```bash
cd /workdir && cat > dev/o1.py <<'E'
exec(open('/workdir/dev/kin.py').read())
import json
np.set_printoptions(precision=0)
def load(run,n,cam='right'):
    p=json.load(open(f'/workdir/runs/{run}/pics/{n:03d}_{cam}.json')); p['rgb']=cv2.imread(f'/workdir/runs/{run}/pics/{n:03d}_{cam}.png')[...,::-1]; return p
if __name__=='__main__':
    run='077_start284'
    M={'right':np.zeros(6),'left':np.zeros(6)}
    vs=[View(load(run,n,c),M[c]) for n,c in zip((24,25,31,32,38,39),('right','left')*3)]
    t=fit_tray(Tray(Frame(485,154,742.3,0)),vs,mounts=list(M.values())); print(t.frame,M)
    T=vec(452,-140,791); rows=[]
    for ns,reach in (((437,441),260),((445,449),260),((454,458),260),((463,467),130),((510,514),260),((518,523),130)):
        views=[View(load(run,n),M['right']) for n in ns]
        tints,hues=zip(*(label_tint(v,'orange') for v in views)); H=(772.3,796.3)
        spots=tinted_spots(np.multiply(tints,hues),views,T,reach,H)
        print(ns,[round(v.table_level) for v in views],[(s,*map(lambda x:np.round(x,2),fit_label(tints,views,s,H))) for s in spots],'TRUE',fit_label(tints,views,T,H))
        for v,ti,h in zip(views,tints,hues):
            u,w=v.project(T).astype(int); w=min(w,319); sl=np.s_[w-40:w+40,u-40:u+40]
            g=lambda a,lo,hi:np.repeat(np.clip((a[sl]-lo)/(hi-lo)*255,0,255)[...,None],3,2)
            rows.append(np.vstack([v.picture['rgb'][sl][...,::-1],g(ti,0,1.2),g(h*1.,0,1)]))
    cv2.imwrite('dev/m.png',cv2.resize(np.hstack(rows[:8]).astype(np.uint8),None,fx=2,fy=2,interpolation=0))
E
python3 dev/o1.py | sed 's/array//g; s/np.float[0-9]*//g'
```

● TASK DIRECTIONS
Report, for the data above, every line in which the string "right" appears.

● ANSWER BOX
def load(run,n,cam='right'):
    M={'right':np.zeros(6),'left':np.zeros(6)}
    vs=[View(load(run,n,c),M[c]) for n,c in zip((24,25,31,32,38,39),('right','left')*3)]
        views=[View(load(run,n),M['right']) for n in ns]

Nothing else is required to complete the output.